Он думал о том, что вторники начинали терять свою прелесть, потому что привыкание к болтливому Беллами случилось слишком быстро. Тот будто замкнулся в себе, молчал на занятиях, а в ответ на вопросы по пройденному материалу многозначительно опускал взгляд, разглядывая свои конспекты, испещрённые его чуть кривоватым почерком, который подходил ему как нельзя кстати. Такой же спонтанный и непредсказуемый – нельзя было предугадать, куда Беллами проведёт следующую линию, несмотря на то, что необходимо записывать.
Доминик старался не думать об этом, но отсутствие каких-либо дополнительных обязательств в школе заставляло размышлять о многих вещах, о которых раньше он и не задумывался. Вялотекущая и размеренная жизнь устраивала его, и постоянный поиск новых увлечений не прекращался ни на день, и вот он уже занимал себя рассматриванием рыб в пруду, через который пролегал деревянный мост, выглядящий не очень надёжно. Он перегнулся через перила и заметил крупную рыбину, название которой, конечно же, не знал, хоть его кругозор и был довольно широк, если сравнивать с отдельными личностями, пытающимися вклиниться в его окружение день ото дня.
Приближающаяся зима морозила не только руки и ноги, но и мысли, окутывая леденящей вуалью сознание, то и дело норовя проникнуть ещё глубже – в подсознание, в котором и без этого было холодно и одиноко.
***
За окном звонко залаяла собака, и об раму глухо ударился мяч – это соседский мальчишка по имени Алекс играл с утра пораньше в футбол, – и Доминик вздрогнул, не успевая донести кусочек яичного пашота до рта.
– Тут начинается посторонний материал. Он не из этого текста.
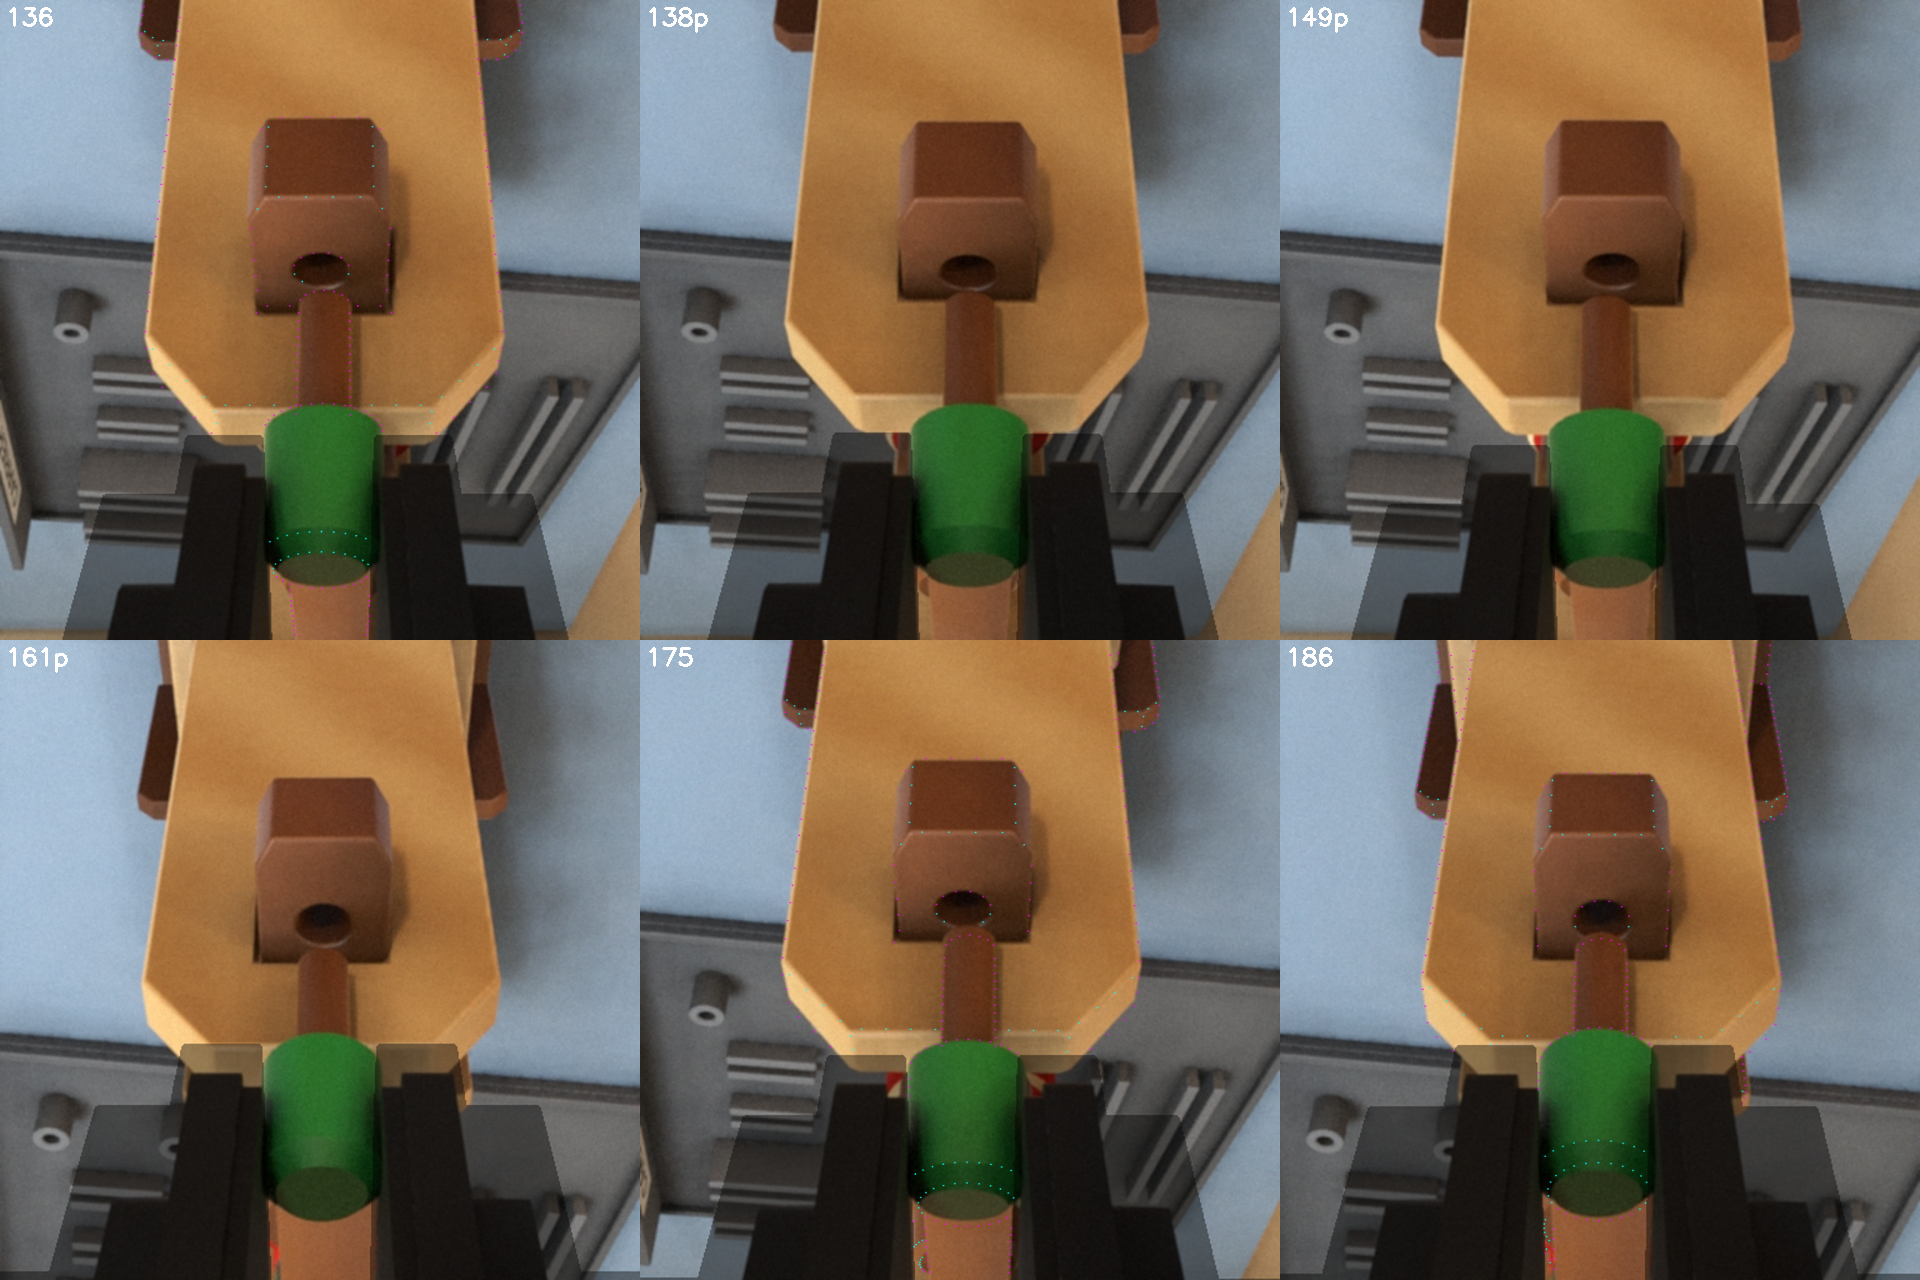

Еда сорвалась с вилки и упала обратно на тарелку, брызгая каплями соуса на белую рубашку, которую он надел несколькими минутами ранее, прежде чем сесть завтракать. Мысли невольно возвратились в рутинное русло с заботой о том, сколько чистых рубашек у него висело в шкафу, и были ли они вообще, потому что стирать и гладить эту у него совсем не было времени. На часах замерло восемь часов и тридцать одна минута утра, и через двадцать девять минут он должен был быть уже на работе.
Доминик поморщился, вставая из-за стола и отодвигая тарелку с недоеденным завтраком куда подальше, чтобы не запачкать и брюки, замена которым хоть и имелась, но желания заниматься ещё и их чисткой также не возникало. На повороте от кухни он замер, разглядывая узор плитки, которую они подбирали когда-то – кажется, что совсем давно – вместе, ругаясь и соревнуясь в знаниях касательно оттенков бежевых цветов, коих на деле оказалось не так уж и много. И Доминик выиграл этот маленький спор, останавливая свой выбор на той, которая имела неровную, слегка выгнутую поверхность, и от этого за неё было удобнее хвататься посреди ночи, когда хотелось явиться на кухню, чтобы, задумчиво выкуривая сигарету за столом, смотреть в проём высокого окна, наблюдая за опадающими листьями, заботливо сыплющимися будто с потолка.
Осень всегда была гарантом чего-то уютного, когда можно было удобно устроиться на диване, накинув на себя тёплый плед, и, переплетя ноги, смотреть телевизор или читать что-нибудь, изредка вскидывая взгляд поверх книги, глядя друг другу в глаза. Доминик каждый раз пытался заставить Джима подбросить в камин дров, или же перевернуть пластинку, которые они слушали из любви ко всему старому, но тот отмахивался и забирался под плед с носом, хитро глядя светлыми глазами, – полностью чёрными в полумраке комнаты, освещаемой огнём камина, – и мотал головой, как какой-нибудь нашаливший подросток, пытающийся укрыться от ответственности за проделки таким несерьёзным способом.
– Ты всегда лежишь с краю, – говорил он, – вот и переворачивай.
– Тебе всегда проще сказать, что ты неисправимый лентяй, – усмехался Доминик, выбираясь из нагретого кокона одеял и лишаясь тёплого касания кожи Джима.
– Не буду с вами спорить, мистер Ховард, сэр, – он шутливо прикладывал руку к голове, отдавая честь, несмотря на непокрытую голову.
За окном снова глухо ударился мяч, в этот раз о стену, но Доминик всё равно вздрогнул, выпадая из воспоминаний, так и стоя посреди коридора, ведущего из кухни в прихожую, недалеко от которой располагалась гостиная, мысли о которой завладели им на целых… Доминик глянул быстро на часы, обхватывающие запястье, и звонко и кратко выругался, ускоряя шаг.